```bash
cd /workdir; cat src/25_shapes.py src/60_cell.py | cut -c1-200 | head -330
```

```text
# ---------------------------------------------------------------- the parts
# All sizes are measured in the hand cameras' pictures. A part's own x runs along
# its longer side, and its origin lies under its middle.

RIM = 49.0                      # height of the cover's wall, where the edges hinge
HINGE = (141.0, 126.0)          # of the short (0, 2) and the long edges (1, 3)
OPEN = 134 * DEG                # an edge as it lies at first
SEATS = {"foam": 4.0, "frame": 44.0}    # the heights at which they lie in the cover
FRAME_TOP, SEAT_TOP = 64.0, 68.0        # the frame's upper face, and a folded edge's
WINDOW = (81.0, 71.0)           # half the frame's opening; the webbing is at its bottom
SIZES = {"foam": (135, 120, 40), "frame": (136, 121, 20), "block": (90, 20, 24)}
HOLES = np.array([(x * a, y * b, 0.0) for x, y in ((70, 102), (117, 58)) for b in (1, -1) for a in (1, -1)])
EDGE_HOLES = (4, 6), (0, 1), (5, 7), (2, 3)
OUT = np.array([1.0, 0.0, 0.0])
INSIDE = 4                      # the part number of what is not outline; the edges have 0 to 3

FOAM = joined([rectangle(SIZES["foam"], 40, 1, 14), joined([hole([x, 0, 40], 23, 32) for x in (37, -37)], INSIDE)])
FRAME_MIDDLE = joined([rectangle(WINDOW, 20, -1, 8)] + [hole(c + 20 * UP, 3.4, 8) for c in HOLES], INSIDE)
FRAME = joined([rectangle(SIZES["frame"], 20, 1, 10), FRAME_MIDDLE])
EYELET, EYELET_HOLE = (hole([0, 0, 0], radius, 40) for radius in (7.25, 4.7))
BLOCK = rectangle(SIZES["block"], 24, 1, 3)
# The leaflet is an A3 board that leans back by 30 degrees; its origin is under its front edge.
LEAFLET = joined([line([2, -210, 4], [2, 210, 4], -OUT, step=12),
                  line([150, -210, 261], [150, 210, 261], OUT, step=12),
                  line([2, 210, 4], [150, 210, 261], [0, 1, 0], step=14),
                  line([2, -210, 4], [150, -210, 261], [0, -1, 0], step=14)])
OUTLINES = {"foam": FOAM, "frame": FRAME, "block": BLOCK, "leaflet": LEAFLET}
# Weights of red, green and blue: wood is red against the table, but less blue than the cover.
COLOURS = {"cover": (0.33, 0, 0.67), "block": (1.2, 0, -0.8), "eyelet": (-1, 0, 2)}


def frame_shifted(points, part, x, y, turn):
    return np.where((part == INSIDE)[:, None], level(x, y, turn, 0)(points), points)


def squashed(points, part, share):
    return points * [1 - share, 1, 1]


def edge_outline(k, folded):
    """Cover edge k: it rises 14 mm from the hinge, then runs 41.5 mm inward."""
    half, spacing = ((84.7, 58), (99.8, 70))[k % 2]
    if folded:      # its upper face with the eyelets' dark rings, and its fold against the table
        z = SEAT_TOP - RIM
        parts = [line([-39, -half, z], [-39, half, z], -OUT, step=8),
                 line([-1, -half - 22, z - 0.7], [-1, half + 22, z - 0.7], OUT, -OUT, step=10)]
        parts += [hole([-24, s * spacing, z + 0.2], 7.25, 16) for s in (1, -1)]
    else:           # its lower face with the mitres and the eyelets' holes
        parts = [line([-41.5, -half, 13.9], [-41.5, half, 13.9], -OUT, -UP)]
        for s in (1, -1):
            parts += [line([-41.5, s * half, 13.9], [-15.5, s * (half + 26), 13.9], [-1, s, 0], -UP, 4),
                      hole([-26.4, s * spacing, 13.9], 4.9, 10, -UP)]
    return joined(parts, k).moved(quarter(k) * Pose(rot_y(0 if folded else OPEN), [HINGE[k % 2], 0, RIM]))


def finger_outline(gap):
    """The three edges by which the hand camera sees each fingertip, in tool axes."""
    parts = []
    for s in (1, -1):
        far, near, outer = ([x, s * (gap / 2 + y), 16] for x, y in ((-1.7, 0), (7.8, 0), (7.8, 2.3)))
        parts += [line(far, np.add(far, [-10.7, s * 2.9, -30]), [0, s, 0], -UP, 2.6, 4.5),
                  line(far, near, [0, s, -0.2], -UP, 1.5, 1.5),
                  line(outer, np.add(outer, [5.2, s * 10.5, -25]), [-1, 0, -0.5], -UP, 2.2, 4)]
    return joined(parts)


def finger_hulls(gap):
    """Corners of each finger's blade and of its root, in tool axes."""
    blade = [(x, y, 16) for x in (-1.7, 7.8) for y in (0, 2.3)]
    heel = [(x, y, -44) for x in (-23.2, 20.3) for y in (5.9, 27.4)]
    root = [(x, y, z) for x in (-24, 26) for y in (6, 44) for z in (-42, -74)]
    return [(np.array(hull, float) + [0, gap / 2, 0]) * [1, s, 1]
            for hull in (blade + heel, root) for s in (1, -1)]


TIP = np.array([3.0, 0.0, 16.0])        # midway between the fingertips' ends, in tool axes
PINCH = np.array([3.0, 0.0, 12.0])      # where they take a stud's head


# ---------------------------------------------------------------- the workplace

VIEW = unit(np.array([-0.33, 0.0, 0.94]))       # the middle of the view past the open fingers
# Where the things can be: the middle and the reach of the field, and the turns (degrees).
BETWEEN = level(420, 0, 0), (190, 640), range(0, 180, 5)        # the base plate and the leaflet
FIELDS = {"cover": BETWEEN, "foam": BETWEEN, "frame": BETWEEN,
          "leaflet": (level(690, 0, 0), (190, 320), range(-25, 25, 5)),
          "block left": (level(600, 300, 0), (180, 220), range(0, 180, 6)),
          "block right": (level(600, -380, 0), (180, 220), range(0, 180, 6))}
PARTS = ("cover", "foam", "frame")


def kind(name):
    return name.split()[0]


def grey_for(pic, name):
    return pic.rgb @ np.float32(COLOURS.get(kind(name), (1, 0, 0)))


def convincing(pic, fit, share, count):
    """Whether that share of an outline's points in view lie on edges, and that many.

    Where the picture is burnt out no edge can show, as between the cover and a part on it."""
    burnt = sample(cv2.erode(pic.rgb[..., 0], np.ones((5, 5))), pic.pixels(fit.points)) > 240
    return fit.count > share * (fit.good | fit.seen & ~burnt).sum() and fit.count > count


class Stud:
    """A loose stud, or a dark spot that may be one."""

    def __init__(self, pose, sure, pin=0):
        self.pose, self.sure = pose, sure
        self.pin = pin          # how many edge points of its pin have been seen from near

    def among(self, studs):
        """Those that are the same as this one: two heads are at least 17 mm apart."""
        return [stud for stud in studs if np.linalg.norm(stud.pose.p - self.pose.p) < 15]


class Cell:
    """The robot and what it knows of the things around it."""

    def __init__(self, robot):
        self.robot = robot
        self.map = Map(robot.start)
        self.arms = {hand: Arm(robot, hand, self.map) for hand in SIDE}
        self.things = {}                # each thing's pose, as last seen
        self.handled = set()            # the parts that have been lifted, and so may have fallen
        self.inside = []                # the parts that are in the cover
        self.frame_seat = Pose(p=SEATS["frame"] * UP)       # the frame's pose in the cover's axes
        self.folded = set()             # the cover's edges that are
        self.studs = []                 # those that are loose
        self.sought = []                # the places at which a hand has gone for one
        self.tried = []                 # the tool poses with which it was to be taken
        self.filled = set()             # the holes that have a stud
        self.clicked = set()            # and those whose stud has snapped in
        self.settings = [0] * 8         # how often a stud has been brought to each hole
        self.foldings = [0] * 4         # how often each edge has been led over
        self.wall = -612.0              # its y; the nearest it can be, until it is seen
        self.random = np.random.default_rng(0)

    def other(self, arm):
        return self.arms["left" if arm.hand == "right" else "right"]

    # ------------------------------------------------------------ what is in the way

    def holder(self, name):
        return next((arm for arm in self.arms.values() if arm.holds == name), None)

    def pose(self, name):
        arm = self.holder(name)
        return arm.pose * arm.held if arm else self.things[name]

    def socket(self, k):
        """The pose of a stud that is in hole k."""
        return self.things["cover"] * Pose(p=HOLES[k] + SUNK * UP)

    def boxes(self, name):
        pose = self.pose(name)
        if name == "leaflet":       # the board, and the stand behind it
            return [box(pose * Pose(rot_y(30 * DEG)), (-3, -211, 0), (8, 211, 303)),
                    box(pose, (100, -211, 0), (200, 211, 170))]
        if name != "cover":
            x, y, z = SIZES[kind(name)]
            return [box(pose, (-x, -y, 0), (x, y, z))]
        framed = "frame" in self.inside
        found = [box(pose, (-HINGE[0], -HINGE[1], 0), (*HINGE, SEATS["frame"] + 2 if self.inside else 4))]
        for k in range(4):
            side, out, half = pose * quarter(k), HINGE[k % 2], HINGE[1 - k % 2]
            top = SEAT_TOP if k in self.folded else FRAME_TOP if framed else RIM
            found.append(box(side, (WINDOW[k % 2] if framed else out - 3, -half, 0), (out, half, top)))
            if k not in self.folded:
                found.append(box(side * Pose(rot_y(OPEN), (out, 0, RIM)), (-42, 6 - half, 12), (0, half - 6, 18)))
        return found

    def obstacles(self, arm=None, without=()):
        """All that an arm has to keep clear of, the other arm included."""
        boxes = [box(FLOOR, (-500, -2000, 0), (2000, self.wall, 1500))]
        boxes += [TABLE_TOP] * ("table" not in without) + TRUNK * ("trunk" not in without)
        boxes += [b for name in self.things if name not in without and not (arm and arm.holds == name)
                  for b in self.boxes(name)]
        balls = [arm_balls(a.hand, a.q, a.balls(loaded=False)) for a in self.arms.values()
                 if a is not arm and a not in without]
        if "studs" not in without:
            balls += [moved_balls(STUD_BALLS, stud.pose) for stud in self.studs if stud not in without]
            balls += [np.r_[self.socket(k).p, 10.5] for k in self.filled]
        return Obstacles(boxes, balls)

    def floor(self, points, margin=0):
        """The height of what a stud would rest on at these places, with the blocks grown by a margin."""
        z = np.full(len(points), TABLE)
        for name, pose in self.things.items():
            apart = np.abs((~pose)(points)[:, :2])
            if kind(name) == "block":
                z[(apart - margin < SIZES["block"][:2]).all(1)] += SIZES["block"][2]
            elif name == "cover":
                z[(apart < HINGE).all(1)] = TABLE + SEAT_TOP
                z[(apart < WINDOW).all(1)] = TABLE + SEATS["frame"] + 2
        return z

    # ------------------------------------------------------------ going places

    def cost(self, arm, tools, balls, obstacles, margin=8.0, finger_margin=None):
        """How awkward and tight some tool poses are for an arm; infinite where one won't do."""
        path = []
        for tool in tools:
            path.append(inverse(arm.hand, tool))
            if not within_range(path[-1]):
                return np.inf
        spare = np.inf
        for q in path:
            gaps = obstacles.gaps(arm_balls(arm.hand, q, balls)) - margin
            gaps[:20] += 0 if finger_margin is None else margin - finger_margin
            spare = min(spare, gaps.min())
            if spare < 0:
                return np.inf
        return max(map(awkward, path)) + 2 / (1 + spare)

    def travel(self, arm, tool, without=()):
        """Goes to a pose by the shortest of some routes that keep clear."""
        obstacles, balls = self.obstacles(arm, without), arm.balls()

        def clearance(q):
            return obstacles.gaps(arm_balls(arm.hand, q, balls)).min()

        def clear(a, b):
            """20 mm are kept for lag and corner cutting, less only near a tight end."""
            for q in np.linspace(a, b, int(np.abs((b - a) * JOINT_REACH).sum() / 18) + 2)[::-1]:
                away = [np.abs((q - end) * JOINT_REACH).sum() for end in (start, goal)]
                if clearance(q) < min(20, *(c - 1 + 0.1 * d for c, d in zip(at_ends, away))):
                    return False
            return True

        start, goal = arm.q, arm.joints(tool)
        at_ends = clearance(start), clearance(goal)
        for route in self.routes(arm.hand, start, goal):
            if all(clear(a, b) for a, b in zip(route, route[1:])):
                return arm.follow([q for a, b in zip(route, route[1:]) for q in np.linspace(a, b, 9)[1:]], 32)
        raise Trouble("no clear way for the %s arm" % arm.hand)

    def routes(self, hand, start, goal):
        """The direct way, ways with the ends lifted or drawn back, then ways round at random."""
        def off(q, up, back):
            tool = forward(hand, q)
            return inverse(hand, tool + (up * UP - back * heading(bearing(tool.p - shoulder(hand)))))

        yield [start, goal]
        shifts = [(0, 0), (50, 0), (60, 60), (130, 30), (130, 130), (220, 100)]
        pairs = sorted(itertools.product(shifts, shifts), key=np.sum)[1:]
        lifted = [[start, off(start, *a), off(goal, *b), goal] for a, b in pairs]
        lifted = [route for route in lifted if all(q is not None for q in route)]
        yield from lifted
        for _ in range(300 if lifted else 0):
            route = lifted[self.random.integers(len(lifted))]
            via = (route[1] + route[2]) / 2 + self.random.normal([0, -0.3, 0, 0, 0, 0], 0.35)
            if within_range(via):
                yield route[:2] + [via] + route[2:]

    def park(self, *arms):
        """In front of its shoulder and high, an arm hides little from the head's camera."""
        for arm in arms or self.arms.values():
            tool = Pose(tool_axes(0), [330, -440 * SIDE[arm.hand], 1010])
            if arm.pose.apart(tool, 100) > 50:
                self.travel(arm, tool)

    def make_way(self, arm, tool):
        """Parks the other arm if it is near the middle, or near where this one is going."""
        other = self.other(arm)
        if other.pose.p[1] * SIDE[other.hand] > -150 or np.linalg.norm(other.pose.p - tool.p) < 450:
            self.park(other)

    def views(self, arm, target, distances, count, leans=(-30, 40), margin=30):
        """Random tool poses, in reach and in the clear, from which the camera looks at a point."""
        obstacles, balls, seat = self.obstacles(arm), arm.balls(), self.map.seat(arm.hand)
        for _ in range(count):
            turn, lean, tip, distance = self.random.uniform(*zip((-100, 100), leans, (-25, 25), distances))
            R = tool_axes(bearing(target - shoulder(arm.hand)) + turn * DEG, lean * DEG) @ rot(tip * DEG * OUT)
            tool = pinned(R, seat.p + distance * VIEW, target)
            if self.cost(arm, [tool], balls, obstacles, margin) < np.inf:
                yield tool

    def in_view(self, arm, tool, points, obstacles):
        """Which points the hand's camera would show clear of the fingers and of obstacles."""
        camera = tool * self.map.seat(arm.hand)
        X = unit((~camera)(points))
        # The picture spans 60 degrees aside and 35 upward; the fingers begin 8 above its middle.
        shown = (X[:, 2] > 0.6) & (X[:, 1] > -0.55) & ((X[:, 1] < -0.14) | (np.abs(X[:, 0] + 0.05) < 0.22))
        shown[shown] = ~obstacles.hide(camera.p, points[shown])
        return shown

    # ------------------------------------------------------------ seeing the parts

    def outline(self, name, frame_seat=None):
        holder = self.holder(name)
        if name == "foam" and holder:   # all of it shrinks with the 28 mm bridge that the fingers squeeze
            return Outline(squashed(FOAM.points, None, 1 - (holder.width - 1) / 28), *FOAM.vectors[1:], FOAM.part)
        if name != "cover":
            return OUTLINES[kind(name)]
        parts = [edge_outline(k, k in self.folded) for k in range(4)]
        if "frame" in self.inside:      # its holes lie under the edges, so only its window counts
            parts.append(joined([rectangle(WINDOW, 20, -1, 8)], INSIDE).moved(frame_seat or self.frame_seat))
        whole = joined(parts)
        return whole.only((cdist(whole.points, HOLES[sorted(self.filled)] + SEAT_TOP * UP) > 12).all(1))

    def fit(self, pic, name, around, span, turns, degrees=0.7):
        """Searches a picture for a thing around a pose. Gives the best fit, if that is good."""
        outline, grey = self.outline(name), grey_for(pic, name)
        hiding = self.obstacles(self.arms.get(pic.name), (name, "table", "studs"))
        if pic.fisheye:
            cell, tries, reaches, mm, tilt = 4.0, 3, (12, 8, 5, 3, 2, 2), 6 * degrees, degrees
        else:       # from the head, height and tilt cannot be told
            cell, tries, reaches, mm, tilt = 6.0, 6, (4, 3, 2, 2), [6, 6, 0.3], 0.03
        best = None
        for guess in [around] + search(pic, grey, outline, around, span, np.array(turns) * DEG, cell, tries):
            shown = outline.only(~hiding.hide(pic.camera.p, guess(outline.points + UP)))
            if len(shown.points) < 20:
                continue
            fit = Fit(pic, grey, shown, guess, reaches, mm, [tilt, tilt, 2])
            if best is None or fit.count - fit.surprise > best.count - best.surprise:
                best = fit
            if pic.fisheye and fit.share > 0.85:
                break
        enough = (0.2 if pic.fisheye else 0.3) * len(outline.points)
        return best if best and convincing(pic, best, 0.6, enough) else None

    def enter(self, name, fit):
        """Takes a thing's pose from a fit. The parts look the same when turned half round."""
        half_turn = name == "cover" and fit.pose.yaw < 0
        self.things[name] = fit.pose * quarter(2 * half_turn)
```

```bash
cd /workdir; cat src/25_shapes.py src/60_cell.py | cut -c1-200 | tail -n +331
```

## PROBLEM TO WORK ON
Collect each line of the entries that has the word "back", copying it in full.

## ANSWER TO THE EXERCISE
# The leaflet is an A3 board that leans back by 30 degrees; its origin is under its front edge.
        """The direct way, ways with the ends lifted or drawn back, then ways round at random."""
        def off(q, up, back):
            return inverse(hand, tool + (up * UP - back * heading(bearing(tool.p - shoulder(hand)))))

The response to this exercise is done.